PM     = MParticle(SVector(0., 0., 0.), 1.)
PS     = SParticle(MVector(0., 0., 0.), MVector(1.))

# Benchmark
@time for i in 1:N
    PM.pos = SVector(rand(),rand(),rand())
    PM.s   = rand()
end

@time for i in 1:N
    PS.pos .= MVector(rand(),rand(),rand())
    PS.s   .= MVector(rand())
end

# module end
end
julia> include("structTest.jl")
  4.830332 seconds (270.00 M allocations: 5.812 GiB, 11.33% gc time, 0.17% compilation time)
  4.781887 seconds (270.00 M allocations: 5.812 GiB, 11.59% gc time, 0.04% compilation time)
Main.S

I am surprised that both methods seem equally performant for sufficiently large N, although I noticed SParticle had consistently lower % compilation time.

The first structure definition seems cleaner, so I think I will moved forward in implementing the mutable struct with immutable fields.

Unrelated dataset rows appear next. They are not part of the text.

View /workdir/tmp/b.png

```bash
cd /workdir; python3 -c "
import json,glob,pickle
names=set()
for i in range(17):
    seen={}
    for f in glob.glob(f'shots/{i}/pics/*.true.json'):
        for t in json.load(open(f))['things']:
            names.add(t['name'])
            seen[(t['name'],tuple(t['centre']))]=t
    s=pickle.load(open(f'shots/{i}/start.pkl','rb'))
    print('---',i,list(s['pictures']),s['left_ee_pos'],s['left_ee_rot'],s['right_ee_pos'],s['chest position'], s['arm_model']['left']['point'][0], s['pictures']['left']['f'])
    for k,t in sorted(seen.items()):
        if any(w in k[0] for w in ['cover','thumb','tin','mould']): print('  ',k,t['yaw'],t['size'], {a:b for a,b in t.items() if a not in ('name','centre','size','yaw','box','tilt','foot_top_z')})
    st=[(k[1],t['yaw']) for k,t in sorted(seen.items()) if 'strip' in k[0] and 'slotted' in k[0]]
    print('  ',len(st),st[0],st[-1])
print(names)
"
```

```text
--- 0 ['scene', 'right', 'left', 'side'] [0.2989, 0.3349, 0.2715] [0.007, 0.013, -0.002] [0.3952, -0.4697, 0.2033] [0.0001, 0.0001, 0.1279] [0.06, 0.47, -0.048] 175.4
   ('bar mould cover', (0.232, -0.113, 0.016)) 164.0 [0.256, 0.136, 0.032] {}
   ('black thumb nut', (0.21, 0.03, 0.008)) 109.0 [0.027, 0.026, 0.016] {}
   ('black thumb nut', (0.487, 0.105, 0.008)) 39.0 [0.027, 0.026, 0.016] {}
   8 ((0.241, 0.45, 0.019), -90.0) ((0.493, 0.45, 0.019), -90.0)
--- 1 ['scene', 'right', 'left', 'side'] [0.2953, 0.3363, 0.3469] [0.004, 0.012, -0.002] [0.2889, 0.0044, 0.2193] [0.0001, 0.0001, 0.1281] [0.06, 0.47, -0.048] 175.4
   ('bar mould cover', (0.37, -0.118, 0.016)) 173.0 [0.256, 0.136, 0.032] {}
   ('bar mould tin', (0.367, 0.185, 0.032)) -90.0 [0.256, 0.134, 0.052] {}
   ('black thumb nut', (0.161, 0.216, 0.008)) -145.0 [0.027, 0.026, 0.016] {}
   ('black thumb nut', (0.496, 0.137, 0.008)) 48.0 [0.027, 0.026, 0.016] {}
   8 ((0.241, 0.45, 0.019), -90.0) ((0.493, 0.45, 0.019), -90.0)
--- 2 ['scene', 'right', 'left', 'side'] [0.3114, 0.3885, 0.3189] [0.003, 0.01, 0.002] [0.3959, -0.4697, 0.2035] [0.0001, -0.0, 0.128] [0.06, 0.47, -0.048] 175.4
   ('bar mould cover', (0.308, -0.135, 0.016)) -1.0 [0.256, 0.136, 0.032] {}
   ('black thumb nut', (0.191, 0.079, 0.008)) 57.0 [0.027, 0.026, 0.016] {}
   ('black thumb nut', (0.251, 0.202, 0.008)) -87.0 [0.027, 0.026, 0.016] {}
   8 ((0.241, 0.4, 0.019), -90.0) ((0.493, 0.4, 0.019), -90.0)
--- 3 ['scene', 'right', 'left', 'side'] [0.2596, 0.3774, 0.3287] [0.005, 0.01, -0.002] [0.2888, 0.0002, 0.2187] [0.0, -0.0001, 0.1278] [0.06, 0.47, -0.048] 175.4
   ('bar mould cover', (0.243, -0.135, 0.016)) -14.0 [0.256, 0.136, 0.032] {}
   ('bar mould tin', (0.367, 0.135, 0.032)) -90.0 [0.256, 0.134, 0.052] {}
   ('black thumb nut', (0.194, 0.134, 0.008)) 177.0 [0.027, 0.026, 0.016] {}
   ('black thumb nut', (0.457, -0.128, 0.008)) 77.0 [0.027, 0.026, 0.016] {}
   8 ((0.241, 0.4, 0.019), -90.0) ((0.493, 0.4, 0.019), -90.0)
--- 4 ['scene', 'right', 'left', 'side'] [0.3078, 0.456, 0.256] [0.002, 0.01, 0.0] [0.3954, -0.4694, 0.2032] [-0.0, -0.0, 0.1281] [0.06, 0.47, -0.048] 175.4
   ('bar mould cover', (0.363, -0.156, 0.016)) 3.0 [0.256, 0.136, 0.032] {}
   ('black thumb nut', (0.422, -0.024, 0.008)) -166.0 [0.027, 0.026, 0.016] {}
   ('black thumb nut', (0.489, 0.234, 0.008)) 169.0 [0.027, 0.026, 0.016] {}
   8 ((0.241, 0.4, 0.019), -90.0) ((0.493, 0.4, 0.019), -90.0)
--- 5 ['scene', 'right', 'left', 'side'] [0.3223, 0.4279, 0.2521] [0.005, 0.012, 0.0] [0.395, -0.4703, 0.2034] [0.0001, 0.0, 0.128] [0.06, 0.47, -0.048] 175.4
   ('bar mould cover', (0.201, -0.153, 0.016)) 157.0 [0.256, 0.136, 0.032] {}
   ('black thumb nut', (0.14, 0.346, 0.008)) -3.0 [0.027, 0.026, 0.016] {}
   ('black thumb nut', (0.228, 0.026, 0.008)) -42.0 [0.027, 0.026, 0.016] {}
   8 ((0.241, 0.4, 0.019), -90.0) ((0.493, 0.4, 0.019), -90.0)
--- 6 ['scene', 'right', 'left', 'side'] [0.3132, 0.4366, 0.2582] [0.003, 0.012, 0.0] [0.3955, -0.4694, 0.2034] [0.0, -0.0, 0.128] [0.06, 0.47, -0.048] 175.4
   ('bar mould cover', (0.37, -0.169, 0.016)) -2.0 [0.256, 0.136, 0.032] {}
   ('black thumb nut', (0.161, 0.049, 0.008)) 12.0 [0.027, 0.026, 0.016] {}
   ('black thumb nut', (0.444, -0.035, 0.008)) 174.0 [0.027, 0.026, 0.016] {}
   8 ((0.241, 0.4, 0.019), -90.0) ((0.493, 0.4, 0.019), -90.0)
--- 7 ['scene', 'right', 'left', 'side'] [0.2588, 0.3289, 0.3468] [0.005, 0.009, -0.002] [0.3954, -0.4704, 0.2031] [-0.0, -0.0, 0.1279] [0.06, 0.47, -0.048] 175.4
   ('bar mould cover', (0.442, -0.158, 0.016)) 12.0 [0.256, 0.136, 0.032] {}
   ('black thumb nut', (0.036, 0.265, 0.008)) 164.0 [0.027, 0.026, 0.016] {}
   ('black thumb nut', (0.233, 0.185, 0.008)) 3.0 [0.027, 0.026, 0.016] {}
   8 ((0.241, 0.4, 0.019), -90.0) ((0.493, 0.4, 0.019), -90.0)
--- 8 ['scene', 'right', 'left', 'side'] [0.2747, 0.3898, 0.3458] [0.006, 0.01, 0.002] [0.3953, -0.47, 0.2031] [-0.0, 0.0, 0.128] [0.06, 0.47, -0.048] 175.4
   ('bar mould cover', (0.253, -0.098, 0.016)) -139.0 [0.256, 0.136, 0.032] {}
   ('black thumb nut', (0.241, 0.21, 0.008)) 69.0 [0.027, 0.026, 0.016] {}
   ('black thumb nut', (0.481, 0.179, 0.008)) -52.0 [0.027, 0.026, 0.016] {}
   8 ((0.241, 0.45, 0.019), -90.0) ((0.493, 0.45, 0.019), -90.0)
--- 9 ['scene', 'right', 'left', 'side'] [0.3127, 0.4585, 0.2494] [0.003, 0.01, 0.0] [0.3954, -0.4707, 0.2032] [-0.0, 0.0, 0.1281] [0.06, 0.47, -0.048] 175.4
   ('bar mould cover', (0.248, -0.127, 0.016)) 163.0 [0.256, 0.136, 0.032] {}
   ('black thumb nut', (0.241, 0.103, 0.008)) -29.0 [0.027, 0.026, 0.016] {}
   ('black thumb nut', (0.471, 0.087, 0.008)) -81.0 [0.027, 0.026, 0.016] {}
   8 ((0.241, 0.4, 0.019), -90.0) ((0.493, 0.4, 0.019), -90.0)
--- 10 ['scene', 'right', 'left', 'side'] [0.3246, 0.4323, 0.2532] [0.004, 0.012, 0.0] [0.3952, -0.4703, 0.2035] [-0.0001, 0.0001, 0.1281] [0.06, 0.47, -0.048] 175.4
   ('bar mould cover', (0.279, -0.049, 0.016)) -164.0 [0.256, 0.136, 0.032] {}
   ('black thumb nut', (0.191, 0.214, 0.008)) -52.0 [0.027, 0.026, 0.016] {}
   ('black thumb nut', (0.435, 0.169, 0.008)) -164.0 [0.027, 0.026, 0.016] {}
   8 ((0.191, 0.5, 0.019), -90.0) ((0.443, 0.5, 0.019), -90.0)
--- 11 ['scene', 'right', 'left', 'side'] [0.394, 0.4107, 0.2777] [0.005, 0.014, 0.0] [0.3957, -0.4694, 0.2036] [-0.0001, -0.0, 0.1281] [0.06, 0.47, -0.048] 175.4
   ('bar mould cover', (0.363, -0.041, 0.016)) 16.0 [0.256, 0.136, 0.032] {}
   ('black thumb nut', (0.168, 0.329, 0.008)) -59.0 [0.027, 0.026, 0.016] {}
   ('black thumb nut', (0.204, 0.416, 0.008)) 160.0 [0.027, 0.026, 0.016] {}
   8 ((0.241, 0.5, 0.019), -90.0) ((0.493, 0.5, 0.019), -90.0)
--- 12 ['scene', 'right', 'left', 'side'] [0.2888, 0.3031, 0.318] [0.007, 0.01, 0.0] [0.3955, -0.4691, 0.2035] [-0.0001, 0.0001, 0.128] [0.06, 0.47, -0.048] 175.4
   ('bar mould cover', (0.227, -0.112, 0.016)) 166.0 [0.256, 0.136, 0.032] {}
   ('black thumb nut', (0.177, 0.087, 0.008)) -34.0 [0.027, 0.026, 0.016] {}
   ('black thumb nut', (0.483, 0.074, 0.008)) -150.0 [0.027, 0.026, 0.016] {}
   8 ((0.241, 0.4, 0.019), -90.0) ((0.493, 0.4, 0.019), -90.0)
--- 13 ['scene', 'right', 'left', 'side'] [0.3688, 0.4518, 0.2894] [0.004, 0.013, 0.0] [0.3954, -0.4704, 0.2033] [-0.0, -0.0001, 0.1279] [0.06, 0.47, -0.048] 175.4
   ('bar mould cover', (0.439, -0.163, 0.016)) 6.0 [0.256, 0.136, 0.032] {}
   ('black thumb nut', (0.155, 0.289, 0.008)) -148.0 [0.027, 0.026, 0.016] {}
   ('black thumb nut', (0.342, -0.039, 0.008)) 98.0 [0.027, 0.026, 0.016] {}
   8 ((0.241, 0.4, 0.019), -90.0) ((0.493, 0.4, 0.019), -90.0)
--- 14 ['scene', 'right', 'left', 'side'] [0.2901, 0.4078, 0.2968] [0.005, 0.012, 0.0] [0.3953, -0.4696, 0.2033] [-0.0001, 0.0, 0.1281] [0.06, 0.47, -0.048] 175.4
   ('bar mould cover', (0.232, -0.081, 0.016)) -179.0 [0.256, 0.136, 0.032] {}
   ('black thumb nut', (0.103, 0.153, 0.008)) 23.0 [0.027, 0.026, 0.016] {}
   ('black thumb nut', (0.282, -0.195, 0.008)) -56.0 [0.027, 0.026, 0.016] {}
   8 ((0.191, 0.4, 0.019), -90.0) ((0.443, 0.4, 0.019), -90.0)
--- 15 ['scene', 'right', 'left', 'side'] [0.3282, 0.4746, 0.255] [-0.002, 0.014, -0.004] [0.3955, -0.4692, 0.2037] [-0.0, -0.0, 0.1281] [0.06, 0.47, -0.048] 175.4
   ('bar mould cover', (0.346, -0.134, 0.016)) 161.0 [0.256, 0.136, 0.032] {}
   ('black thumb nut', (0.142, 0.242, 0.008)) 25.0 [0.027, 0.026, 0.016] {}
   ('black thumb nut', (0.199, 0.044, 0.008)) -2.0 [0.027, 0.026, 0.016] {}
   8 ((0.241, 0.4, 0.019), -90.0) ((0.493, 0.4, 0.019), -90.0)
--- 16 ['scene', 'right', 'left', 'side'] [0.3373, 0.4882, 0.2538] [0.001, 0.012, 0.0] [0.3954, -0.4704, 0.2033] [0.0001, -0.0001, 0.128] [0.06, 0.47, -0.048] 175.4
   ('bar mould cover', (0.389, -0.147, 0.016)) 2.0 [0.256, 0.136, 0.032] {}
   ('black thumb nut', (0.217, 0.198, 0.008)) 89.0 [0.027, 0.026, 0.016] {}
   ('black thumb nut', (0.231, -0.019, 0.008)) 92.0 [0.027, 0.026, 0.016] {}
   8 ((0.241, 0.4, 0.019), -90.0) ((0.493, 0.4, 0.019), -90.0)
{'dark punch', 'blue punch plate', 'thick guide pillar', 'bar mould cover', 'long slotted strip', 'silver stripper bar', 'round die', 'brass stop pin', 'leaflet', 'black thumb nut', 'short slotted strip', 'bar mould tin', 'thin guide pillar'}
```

Don’t benchmark in global scope. Put the thing you want to benchmark in a function and @benchmark that function (from BenchmarkTools.jl). Don’t use global variables during benchmarking (or for otherwise performance critical objects).

3 Likes

MParticle’s advantage is that it will require 1 allocation to construct, and is 1 contiguous block of memory, while SParticle requires 2 allocations to construct, and has 2 separate addresses.

Neither of these differences will be tested in a micro benchmark updating the same object in place.

1 Like
function update1(PM, N)
    @time for i in 1:N
        PM.pos = SVector(rand(),rand(),rand())
        PM.s   = rand()
    end
end

function update2(PS, N)
    @time for i in 1:N
        PS.pos .= MVector(rand(),rand(),rand())
        PS.s   .= MVector(rand())
    end
end


update1(PM, N)
update2(PS, N)
julia> include("structTest.jl")
WARNING: replacing module S.
  0.916128 seconds
  0.904219 seconds
Main.S

Excellent point. Thank you!

Do you have further reading on this that you can recommend? I am interested for the sake of curiosity, and this behavior is also important to the performance of my simulation at large.